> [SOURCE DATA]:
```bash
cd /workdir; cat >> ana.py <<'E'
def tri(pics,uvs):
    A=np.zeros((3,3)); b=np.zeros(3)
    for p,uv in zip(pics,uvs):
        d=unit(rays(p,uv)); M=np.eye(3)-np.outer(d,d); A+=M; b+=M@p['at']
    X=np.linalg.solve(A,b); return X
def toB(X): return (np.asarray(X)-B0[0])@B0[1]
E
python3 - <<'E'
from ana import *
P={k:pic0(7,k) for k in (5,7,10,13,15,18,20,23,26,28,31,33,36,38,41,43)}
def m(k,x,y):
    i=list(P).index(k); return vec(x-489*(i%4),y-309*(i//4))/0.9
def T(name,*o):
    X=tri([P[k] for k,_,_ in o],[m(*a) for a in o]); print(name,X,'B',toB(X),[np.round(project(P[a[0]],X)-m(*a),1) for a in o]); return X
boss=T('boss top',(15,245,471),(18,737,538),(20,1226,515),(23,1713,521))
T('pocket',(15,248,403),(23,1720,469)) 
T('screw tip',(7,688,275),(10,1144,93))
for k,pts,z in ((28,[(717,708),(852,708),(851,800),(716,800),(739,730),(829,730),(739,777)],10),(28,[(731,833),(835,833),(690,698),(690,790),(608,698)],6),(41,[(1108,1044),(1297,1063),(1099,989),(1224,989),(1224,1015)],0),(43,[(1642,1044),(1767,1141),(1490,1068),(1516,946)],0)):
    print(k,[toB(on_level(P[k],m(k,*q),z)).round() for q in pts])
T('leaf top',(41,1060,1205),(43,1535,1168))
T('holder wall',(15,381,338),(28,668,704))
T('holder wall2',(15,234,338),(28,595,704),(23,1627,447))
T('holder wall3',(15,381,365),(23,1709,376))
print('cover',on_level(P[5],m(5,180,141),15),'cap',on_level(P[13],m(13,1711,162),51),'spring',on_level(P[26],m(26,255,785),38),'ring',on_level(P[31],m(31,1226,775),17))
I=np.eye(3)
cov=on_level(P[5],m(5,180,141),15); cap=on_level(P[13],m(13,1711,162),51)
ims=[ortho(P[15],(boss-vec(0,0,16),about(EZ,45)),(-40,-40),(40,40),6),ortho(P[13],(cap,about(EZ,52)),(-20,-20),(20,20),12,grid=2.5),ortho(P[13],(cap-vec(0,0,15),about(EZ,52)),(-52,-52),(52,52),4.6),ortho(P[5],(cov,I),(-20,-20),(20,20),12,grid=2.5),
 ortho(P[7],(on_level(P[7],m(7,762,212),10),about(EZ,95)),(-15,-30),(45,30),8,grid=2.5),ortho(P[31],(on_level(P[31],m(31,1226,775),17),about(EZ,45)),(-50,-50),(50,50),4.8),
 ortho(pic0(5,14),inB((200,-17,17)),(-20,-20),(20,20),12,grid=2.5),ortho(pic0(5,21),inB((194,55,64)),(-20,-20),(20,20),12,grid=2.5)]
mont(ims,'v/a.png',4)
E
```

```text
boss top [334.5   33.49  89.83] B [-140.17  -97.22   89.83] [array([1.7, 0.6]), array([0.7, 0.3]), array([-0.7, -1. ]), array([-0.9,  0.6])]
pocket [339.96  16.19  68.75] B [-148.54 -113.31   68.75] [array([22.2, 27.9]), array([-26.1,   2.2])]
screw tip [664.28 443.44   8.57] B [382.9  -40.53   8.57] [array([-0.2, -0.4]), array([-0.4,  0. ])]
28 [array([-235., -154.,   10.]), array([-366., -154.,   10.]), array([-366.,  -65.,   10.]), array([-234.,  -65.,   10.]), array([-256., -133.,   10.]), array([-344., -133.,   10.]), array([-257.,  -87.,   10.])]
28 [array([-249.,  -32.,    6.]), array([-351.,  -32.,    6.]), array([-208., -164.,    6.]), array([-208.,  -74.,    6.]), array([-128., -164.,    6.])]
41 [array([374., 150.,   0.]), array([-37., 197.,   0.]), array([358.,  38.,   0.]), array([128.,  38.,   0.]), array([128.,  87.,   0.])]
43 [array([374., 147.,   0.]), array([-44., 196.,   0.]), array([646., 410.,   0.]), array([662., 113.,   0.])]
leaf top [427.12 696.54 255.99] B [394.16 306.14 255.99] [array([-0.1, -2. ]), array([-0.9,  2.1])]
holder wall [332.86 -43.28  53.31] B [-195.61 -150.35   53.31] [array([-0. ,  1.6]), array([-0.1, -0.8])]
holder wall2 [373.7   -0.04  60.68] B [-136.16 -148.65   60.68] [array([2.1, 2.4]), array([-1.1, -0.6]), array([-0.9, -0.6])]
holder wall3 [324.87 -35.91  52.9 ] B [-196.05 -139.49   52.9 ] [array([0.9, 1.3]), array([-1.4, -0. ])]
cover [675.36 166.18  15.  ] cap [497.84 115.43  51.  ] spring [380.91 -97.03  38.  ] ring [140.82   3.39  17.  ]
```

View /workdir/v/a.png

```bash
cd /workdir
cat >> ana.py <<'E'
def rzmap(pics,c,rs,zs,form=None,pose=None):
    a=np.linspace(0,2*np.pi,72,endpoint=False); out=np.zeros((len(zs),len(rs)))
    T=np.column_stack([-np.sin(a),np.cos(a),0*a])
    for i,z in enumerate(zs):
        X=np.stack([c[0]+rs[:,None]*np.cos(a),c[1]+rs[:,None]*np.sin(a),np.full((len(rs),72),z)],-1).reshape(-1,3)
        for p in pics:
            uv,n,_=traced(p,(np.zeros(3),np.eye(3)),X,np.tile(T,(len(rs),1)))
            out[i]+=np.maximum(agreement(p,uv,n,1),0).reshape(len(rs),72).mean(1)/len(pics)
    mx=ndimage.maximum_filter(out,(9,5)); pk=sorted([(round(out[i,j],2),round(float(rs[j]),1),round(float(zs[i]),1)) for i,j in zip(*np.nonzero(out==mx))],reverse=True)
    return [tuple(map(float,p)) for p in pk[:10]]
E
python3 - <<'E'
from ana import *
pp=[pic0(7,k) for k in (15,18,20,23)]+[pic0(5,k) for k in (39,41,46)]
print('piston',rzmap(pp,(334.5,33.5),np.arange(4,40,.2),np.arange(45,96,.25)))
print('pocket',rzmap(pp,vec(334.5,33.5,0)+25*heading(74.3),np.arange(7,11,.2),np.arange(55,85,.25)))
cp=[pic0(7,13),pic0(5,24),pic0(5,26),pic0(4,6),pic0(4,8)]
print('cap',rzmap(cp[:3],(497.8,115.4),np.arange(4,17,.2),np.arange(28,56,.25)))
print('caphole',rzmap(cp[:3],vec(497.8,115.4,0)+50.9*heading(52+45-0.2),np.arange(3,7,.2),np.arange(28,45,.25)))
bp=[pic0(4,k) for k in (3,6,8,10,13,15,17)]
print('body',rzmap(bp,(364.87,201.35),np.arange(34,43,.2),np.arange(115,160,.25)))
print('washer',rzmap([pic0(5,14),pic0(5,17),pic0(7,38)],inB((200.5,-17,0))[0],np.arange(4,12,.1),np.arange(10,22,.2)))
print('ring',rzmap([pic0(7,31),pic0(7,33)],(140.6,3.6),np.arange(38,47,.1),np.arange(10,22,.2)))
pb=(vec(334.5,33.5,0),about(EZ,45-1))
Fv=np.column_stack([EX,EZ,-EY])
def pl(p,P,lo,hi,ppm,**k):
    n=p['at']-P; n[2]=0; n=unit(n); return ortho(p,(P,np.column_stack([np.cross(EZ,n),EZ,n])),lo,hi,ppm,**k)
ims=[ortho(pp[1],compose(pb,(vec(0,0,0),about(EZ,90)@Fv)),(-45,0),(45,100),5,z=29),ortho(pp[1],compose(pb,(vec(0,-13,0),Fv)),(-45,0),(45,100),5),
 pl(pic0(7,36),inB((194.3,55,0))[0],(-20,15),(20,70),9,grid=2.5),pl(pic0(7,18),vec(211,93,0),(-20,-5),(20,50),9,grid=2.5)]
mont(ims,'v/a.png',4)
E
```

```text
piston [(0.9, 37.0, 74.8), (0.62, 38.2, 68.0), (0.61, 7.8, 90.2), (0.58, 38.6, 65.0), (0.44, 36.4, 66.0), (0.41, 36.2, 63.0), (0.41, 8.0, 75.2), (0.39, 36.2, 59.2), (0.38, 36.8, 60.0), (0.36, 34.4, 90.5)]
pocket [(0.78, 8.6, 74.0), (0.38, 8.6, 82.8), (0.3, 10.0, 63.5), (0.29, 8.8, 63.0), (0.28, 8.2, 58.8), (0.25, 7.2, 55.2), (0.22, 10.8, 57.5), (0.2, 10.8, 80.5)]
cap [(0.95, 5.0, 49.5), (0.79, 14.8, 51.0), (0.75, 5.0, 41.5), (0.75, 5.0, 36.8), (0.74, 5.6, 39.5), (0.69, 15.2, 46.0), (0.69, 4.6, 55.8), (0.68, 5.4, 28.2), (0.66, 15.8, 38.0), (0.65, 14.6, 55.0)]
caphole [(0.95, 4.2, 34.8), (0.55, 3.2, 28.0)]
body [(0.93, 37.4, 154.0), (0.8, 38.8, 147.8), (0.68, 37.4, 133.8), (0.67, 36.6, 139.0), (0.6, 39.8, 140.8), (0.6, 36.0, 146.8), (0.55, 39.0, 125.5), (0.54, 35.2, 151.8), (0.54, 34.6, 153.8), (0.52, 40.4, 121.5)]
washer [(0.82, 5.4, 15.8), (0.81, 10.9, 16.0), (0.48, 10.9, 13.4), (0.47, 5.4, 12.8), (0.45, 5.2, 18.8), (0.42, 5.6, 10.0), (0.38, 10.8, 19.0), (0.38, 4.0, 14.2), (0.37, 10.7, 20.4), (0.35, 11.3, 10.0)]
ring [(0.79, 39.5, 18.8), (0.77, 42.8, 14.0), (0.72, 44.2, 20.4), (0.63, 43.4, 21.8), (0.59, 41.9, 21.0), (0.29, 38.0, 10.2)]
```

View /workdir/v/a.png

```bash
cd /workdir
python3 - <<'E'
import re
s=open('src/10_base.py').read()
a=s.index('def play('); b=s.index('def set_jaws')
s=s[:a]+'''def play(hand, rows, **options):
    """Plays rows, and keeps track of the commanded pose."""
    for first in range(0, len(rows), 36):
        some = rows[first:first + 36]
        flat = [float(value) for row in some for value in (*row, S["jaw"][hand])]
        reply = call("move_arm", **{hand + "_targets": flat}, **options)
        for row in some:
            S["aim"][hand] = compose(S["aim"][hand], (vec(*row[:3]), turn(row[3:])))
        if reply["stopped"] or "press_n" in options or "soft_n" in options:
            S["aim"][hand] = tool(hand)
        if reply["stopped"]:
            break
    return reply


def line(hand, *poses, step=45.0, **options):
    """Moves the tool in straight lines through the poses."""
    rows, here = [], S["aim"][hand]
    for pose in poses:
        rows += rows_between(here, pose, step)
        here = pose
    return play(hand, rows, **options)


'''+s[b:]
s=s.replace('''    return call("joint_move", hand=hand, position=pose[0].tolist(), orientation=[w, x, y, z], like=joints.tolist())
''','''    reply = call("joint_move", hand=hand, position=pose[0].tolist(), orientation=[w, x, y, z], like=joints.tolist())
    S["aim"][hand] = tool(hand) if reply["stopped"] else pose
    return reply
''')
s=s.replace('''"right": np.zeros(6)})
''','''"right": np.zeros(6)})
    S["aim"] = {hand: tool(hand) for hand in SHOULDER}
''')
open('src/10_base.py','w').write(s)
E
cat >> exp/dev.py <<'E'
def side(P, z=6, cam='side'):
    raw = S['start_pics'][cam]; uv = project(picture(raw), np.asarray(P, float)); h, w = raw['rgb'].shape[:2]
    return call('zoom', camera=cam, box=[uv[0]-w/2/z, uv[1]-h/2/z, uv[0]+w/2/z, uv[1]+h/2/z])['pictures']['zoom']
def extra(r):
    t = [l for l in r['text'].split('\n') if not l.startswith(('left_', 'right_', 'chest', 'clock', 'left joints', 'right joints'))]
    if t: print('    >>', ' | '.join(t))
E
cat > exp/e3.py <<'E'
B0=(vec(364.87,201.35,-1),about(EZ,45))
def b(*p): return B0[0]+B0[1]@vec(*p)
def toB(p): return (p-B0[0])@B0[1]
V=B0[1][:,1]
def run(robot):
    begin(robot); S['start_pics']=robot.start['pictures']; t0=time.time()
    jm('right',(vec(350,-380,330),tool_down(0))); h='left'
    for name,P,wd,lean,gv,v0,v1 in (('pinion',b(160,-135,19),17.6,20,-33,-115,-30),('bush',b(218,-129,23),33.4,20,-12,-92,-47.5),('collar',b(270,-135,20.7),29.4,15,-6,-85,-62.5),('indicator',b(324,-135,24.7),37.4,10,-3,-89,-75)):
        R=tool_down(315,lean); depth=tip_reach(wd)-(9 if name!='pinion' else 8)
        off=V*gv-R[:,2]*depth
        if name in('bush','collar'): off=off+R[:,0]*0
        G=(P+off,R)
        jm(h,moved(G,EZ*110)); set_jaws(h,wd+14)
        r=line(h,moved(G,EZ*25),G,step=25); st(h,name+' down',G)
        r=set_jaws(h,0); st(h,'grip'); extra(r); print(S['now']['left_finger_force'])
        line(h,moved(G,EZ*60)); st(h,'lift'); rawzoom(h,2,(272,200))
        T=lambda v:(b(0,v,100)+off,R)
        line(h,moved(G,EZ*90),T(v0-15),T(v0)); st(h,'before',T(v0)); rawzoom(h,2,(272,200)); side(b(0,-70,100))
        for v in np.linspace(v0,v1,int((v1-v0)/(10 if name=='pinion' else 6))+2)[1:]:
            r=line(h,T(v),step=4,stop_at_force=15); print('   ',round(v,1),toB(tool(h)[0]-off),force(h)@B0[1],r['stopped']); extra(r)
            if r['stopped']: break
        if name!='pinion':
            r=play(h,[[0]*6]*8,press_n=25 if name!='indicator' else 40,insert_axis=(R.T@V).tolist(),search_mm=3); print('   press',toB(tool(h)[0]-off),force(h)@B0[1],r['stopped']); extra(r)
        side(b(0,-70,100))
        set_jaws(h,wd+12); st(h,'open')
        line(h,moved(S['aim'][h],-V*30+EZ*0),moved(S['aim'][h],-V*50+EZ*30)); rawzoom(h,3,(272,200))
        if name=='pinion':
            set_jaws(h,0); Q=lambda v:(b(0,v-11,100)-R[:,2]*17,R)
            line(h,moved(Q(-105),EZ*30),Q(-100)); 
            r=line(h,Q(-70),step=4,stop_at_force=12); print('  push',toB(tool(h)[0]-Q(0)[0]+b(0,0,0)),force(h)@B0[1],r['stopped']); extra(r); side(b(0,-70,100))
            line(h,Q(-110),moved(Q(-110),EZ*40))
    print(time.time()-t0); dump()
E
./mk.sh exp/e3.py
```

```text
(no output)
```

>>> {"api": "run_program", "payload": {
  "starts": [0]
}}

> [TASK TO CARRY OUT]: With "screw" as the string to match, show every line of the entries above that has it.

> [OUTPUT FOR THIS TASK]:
T('screw tip',(7,688,275),(10,1144,93))
screw tip [664.28 443.44   8.57] B [382.9  -40.53   8.57] [array([-0.2, -0.4]), array([-0.4,  0. ])]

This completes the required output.